Per aver avuto una relazione con la quale, nel 2017, aveva perso il lavoro alla Nbc, dopo 25 anni di onorata carriera, accusato di violazione della policy aziendale – non svenite, negli Stati Uniti funziona così: i dipendenti firmano dei love contract che stabiliscono che tipo di relazioni possono intercorrere tra colleghi, quante volte si può uscire insieme, quante volte si può chiedere di farlo senza che questo diventi una molestia sessuale (uno di quei mores che in Italia ci renderebbero tutti molto entusiasti dello smartworking). La relazione “consensuale ma inappropriata” tra Lauer e Brooke Nevils, nel libro di Farrow è raccontata come una storia di abusi, violenze, stupri d’ufficio (peraltro in ufficio). Come mai, quando Lauer perde il lavoro, nel 2017, Nevils non fa parola con nessun avvocato delle violenze che, due anni dopo, racconta a un giornalista? Ma è ovvio: temeva ritorsioni. Da uno che è stato licenziato. Nelle sue 4.800 parole per Mediaite, Lauer si prende la briga di citare molti punti del libro di Farrow e di contestarli, fornendo le prove di ciò che contesta.

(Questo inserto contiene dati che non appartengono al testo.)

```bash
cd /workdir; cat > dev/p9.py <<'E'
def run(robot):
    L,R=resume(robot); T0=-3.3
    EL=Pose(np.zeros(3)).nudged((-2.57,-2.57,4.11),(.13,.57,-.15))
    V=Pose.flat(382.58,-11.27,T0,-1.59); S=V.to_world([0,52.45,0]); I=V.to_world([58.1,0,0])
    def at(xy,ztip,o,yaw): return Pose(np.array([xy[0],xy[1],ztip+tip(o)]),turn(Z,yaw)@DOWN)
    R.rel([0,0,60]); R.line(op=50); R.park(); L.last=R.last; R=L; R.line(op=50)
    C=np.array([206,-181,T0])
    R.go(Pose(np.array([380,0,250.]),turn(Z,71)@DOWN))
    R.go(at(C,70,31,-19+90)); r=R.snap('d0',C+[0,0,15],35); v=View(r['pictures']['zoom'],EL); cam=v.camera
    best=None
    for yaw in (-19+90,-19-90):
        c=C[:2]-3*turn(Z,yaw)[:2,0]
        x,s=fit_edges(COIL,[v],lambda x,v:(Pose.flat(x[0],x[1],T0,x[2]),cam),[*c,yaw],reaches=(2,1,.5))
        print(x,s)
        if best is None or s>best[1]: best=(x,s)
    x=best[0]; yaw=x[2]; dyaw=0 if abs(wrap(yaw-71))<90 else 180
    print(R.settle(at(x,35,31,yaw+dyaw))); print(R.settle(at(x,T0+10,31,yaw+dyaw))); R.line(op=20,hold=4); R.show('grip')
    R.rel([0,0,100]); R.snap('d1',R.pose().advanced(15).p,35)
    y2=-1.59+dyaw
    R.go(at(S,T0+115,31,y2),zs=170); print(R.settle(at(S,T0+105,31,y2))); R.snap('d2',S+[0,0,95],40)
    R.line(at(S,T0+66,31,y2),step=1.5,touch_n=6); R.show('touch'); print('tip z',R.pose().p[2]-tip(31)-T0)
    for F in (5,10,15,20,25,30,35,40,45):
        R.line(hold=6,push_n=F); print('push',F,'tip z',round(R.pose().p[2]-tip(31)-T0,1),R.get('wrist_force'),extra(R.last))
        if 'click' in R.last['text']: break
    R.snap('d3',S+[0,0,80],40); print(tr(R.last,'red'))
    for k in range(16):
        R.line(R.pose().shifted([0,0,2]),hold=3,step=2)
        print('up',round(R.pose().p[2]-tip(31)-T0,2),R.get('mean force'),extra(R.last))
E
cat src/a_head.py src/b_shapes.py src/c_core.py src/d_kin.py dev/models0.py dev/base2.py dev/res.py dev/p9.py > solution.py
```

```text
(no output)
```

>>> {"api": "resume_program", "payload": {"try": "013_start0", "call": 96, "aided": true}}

Esempio (non è il più succoso, ma rende l’idea di come ha proceduto Lauer): “Farrow scrive che una volta ho stuprato Nevils nel mio ufficio, chiudendo la porta con un pulsante: la Nbc ha negato che le porte dei nostri uffici si chiudano con un pulsante. Farrow scrive che dopo lo stupro, Nevils svenne e la mia assistente la portò in infermeria, ma non ha mai chiesto alla mia assistente se sia accaduto. Però l’ho fatto io”.

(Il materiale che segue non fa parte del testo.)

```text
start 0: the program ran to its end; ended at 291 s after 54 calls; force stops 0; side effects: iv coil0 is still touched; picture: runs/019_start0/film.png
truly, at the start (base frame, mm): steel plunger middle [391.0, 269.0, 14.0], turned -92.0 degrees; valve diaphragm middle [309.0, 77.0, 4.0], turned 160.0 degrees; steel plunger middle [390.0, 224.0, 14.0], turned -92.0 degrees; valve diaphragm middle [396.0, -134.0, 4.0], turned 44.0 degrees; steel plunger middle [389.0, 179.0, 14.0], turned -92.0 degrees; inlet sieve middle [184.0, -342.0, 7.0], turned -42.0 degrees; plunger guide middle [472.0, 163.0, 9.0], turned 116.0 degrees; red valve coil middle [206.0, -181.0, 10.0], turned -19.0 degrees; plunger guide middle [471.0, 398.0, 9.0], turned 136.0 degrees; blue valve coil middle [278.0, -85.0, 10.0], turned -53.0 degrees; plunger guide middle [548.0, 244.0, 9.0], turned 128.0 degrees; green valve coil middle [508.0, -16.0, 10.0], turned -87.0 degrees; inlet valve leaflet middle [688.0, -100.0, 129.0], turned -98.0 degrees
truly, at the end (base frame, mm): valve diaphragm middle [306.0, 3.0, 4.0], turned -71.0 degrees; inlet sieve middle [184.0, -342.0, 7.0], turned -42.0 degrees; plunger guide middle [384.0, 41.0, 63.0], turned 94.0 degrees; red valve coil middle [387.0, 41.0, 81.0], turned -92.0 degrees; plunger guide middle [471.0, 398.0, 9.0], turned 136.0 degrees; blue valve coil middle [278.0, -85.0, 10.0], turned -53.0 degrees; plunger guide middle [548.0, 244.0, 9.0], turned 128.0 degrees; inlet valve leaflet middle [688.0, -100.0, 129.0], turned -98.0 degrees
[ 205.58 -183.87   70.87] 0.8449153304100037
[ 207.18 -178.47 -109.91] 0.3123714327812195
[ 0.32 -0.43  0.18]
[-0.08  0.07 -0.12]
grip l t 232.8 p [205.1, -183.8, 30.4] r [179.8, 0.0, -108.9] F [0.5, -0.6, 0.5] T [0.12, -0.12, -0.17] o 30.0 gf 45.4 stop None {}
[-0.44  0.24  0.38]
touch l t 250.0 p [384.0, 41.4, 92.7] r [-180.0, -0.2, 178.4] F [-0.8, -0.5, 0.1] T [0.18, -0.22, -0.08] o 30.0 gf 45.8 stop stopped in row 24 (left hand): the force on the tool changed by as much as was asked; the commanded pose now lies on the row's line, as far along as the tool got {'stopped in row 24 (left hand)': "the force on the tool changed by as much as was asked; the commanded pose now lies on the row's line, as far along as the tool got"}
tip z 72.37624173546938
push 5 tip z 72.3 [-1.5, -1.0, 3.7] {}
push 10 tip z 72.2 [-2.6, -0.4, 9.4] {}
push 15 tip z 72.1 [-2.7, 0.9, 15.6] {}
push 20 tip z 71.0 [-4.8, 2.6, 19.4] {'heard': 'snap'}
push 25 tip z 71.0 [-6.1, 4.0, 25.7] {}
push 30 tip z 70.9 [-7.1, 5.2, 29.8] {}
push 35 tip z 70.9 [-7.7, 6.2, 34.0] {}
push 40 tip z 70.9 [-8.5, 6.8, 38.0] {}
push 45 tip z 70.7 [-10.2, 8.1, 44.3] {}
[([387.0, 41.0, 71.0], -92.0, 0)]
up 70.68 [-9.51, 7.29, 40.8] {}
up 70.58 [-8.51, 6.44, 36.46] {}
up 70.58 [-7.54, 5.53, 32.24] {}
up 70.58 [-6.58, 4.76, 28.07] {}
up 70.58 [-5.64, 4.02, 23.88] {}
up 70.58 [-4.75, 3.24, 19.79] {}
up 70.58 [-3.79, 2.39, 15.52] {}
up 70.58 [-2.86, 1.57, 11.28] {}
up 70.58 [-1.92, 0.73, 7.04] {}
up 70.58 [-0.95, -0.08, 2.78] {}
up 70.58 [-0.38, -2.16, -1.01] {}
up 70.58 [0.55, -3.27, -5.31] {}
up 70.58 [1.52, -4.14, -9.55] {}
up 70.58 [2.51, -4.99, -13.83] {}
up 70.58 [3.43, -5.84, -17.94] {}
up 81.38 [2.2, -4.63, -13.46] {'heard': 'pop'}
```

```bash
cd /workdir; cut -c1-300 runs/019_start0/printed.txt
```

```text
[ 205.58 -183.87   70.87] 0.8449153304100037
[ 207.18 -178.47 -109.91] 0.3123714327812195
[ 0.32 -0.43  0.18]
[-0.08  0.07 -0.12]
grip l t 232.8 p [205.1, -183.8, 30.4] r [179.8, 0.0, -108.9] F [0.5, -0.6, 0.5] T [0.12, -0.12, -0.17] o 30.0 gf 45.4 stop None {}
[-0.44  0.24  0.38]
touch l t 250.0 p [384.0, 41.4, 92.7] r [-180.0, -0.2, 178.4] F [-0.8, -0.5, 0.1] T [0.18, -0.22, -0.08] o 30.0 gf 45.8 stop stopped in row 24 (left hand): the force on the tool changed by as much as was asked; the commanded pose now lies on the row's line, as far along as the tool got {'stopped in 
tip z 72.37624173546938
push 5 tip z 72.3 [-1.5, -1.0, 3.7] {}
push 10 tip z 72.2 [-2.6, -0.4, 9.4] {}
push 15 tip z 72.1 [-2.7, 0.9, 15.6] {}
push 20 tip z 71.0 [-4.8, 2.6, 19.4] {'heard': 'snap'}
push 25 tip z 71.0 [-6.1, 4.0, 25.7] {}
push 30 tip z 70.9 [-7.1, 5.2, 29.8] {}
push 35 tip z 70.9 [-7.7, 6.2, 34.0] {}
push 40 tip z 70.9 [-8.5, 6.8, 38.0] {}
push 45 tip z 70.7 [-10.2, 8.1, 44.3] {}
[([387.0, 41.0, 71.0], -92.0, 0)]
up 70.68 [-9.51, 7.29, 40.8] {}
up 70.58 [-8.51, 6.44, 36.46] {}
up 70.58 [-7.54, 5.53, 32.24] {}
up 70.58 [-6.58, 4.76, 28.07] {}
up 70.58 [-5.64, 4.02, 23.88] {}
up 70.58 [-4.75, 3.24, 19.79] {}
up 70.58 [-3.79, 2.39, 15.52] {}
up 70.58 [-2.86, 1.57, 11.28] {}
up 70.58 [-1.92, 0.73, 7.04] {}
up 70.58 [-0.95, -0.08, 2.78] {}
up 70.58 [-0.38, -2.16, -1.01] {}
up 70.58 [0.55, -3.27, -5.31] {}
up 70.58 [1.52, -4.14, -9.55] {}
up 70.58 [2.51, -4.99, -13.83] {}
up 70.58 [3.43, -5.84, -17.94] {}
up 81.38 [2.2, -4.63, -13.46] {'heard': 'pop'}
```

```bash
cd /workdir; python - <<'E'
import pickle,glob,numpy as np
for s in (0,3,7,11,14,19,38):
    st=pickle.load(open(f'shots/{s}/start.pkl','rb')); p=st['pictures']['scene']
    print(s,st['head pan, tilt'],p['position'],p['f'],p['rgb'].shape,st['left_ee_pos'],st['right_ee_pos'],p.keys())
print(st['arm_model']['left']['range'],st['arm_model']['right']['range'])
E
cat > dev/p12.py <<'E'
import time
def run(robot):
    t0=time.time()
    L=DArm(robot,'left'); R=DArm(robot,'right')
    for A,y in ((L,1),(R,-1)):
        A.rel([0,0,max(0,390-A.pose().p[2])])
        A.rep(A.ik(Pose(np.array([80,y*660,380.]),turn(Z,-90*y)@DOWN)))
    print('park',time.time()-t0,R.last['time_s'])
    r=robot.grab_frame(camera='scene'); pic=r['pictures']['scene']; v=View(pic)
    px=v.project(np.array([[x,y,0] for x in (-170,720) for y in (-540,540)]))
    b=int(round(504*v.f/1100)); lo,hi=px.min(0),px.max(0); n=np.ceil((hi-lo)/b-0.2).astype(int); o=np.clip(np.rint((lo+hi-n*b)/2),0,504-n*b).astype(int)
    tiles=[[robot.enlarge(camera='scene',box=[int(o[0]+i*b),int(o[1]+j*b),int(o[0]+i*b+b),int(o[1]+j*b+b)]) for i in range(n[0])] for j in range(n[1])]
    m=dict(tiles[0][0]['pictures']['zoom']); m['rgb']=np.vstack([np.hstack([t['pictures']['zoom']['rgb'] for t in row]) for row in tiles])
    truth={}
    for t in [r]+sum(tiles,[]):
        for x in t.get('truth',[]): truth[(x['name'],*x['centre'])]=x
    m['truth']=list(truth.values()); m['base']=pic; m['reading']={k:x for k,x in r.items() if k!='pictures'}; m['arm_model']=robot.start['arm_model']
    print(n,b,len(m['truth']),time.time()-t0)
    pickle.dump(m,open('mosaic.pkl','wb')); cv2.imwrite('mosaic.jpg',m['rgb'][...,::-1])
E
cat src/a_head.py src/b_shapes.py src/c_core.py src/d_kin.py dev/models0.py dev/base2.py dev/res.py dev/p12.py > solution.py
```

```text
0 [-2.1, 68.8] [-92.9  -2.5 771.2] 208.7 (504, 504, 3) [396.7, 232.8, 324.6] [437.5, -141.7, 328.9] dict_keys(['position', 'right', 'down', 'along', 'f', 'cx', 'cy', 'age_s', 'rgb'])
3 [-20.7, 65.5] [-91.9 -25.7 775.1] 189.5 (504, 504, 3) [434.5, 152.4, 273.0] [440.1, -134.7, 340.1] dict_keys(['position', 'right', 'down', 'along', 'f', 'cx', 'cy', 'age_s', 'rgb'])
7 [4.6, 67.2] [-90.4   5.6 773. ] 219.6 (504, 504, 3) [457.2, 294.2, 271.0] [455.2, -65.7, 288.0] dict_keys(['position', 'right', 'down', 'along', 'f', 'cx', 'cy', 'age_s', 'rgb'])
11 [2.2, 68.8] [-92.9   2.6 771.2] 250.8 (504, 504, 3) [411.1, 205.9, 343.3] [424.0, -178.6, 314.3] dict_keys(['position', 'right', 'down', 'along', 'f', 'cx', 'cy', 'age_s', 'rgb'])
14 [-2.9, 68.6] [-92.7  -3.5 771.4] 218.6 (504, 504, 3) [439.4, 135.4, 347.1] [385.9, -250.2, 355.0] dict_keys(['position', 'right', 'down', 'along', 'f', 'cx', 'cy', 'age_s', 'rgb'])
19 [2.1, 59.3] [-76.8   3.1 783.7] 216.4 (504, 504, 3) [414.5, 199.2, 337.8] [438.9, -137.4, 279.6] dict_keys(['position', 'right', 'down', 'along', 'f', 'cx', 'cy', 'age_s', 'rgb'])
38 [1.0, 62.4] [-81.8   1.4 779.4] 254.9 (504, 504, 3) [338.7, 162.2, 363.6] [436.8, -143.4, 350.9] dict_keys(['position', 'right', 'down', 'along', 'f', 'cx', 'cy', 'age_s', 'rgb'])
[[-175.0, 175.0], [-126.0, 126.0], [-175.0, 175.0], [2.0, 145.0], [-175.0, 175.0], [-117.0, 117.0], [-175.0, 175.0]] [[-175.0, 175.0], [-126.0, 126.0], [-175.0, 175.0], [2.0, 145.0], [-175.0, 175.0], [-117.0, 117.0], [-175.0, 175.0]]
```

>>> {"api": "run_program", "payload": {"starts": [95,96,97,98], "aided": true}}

Altro esempio (più succoso): “Quando Nevils cambia ufficio dopo il mio licenziamento, racconta al suo nuovo capo cosa è accaduto. Mi ci sono voluti 15 minuti per rintracciare quel capo e scoprire che Nevils non parlò mai di violenze subite da me, ma di una relazione consensuale che aveva avuto con me”. Con quel capo, invece, Farrow non ha mai parlato. Finora, la risposta del Pulitzer del #MeToo alle 4.800 parole di Lauer, un uomo che una mattina di pochi mesi fa ha aperto i giornali e ha scoperto d’essere uno stupratore perché così era scritto nel nuovo libro di RF, è un cip di Twitter in cui specifica che tutto quello che ha scritto su Lauer è esatto e che “Catch and Kill” è stato accuratamente documentato e verificato, “including with Matt Lauer himself”.
All I’ll say on this is that Matt Lauer is just wrong. Catch and Kill was thoroughly reported and fact-checked, including with Matt Lauer himself.
— Ronan Farrow (@RonanFarrow) May 19, 2020
Ci aspettano mesi di scuola di giornalismo, e pure gratis. Che meraviglia.